Volunteers help authority deliver experience

A tailor-made management system and a suite of programs are helping Parks Victoria manage its 20,000 volunteers.

Managing nearly one fifth of Victoria’s land and 70 per cent of its coast, Parks Victoria needs a lot of manpower to maintain the state’s parks and reserves.

Helping the agency’s 400 park rangers is an army of volunteers who work to protect the environment and enhance visitors’ experience.

More than 20,000 volunteers participated in 37,000 volunteer activities with Parks Victoria last year, providing 280,000 volunteer hours equating to $10 million worth of in-kind contribution.

But while volunteers contribute to Parks Victoria’s operations and research across the state, managing such an army of helpers has required the authority to rethink its approach to engaging and overseeing volunteers.

Volunteers contribute to Parks Victoria’s operations across the state.

Last year the authority won the innovation category at Volunteering Victoria’s state awards for its interactive online volunteer management system ParkConnect.

The tailor-made system enables both current and potential volunteers to identify and connect with an area of interest, cause or location of choice. It also helps staff manage volunteers by providing up-to-date data.

“One of the reasons we brought in ParkConnect was to record all the people who were out there doing work with us, and in turn better value their contribution by enabling them to tell us what they’re doing,” says Leesa Riley, the authority’s state volunteer coordinator.

Interested individuals can volunteer with the authority through two ways: via one of the five volunteer programs it has developed and runs, or through one of the 260 organisations it partners with, including various “friends of” groups, recreational clubs and community organisations.

Parks Victoria’s programs include:

  • campground hosts, who provide information and advice to visitors
  • track rangers, who walk and camp along popular tracks during peak times to advise hikers
  • park guides, who educate visitors on flora and fauna
  • Sherpas, who operate a specially designed chair that enables people with limited mobility to access trails
  • sea searchers, who collect important information on the marine environment’s health.

“The programs we run have a specific timeline, usually our peak visitation periods, and so the volunteers are with us for a short period. We’re creating that as an offering because a lot of our partner organisations have longer-term commitments.”

In the Sea Search program volunteers monitor marine environment’s health.

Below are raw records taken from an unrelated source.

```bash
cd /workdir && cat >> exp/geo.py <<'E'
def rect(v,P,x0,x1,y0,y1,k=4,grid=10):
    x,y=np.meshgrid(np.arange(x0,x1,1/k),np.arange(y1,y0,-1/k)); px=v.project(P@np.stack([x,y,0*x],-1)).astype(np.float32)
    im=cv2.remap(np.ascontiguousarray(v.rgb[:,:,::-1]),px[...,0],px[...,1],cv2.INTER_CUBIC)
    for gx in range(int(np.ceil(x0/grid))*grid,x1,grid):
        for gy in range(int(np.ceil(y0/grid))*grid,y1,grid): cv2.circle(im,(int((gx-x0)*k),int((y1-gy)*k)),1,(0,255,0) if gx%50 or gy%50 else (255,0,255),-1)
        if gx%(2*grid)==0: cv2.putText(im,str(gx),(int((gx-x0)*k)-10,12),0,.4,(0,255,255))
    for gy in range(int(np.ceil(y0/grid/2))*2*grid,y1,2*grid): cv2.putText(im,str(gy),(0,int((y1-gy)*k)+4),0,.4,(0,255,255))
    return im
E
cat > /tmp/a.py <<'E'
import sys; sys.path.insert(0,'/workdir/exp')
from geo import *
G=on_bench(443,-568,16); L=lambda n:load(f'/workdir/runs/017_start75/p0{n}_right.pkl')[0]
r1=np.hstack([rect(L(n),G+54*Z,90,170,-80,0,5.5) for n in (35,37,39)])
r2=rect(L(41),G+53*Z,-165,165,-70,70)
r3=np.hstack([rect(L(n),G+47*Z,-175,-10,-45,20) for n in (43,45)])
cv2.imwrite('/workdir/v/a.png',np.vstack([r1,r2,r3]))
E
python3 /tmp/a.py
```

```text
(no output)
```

Those partner organisations include “friends of” groups, often interested in a local park or species, and recreational user groups including mountain bikers and bush walkers.

Before developing and implementing ParkConnect, the authority had no central automated system to record volunteers and partner volunteer organisations, says Ms Riley.

“We also didn’t have a system to promote our opportunities, so we were trying to pair those two needs, along with a way of managing our reporting requirements,” she says.

The system has both an internal dashboard for staff as well as a simplified external page for volunteers and groups to lodge activities and learn about opportunities.

Ms Riley says:

“For staff who manage volunteers they’re able to see what groups are in an area, who is participating in an activity on a specific day, how many volunteers are going to be out there and what kind of resources we need to support them.”

The new system has also enabled Parks Victoria to broaden its reach among potential volunteers, she says.

“Our demographic was traditionally older volunteers which we know is really important, but we’ve been able to diversify with many other demographics now coming in to support us. That awareness component has been very important,” she says.

Volunteers in the Sherpa program help visitors with mobility issues.

Developing new programs such as the Sherpa program, which assists with enabling people with mobility issues to access the parks, is another way the authority has extended its volunteer offering to a different pool of candidates, Ms Riley says.

“We’ve seen a lot of people who want to help visitors access parks, rather than necessarily an interest in the environment, so that’s been effective in helping diversify the people and volunteers who are attracted to programs for different reasons.”

In recognition of its suite of programs, the authority last year won the ‘outstanding contribution by volunteers’ category at the Victorian Tourism Awards.